Tuesday, April 2, 2013

► Pele, The Fashionable


 The Honolulu Star-Bulletin, Friday, December 4, 1959 - Clarice B. Taylor's "Tales about Hawaii"

     Today, Pele is called "the woman in red"  and she is pictured in an flaming red holoku.

     It is not always so. Pele keeps up with fashion.

     In very ancient days, she was thought of as a beautiful young woman clothed in a cloud of steam or just a fluffy white cloud.

     In the books of Pele legends published during the last century, Pele was often pictured as a young woman in a split ti-leaf skirt. At the same time, the text of the legends said Pele was dressed in Kapa (kapa is the old beaten bark skirt).

DONS HOLOKU 
     After the missionaries dressed the Hawaiians in holokus, Pele began wearing a red silk holoku and smoked cigarettes. During that early period, Pele often asked for cigarettes.

     Another change cam over Pele at the same time. In old Hawaii, Pele was given awa as a drink offering. Awa was the drink of the gods and therefore correct for her.

     During the twentieth century, Hawaiians gave up making awa because the church taught that awa was evil. so, folks began throwing bottles of gin into the pit. Nowadays they throw any kind of liquor as an offering.
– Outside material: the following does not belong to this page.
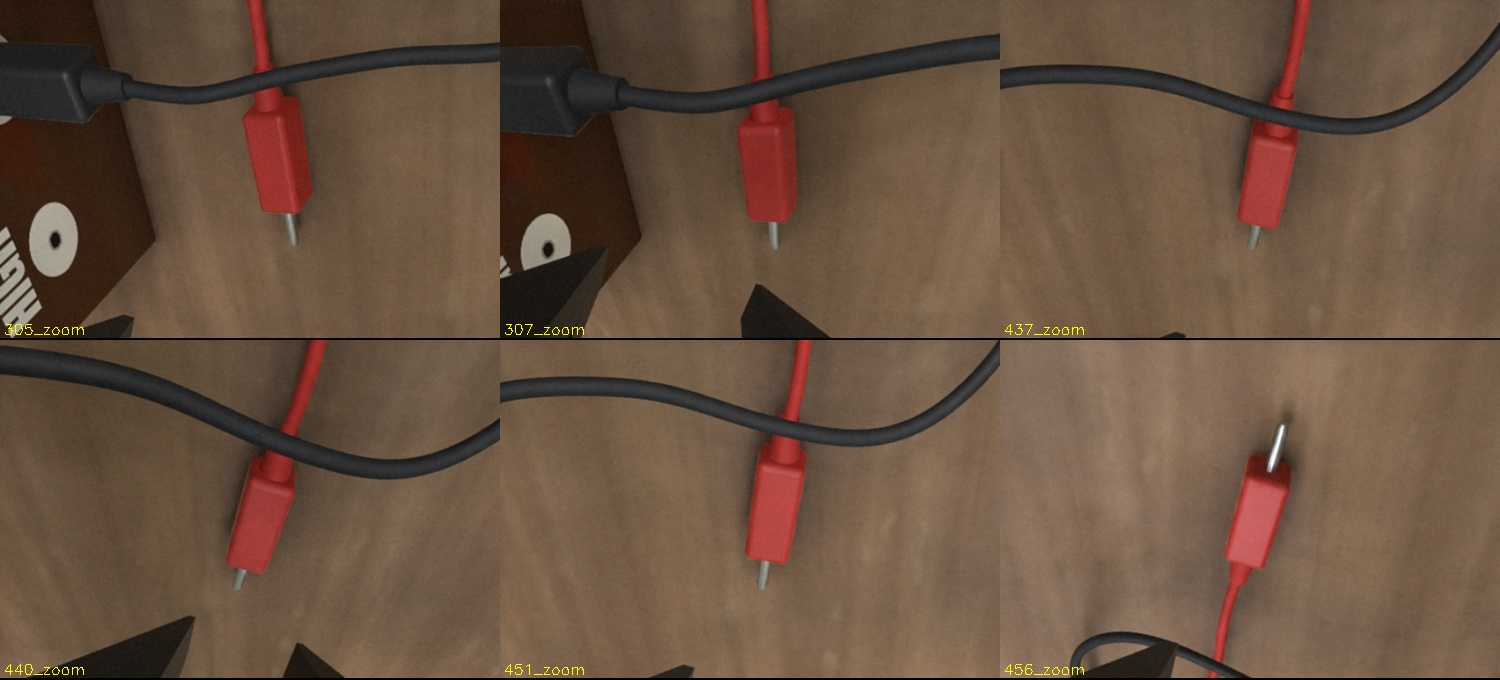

     Pele keeps up with the times. Today she rides in automobiles and on street cars.

     She likes tailored cigarettes and no longer rolls her own or smokes a small ivory pipe.

     The modern Pele has problems the old Pele never knew. Each time she makes an appearance to let people know that she plans letting loose her lava flow, moderns makes new legends.

     For instance, moderns have the impression that Pele's appearance to a particular person means death to that person. Such folklore has grown out of old legends which tell of the destruction of those who refuse food or  tobacco.

     Pele often find modern visitors are a curse.  She particularly dislikes those who clutter her domain with filthy wrapping papers and old sacks.

BELCH FUMES
     Her only defense is to kick up her heels and spray such people with drops of hot lava or belch strong fumes.

     She has a more successful way of dealing with those who take rocks and cooled lava from her without permission of saying "thank you." During the Puna flow, she was pestered with visitors who tore chunks of cooled lava from her and took the pahoehoe home.

     Pele's revenge is to strike the individual, or someone close, with a crippling illness.

     If you would to escape injury, speak to Pele under your breath and tell her that you want some of her hair or her cooled lava. Be sure to thank her for it.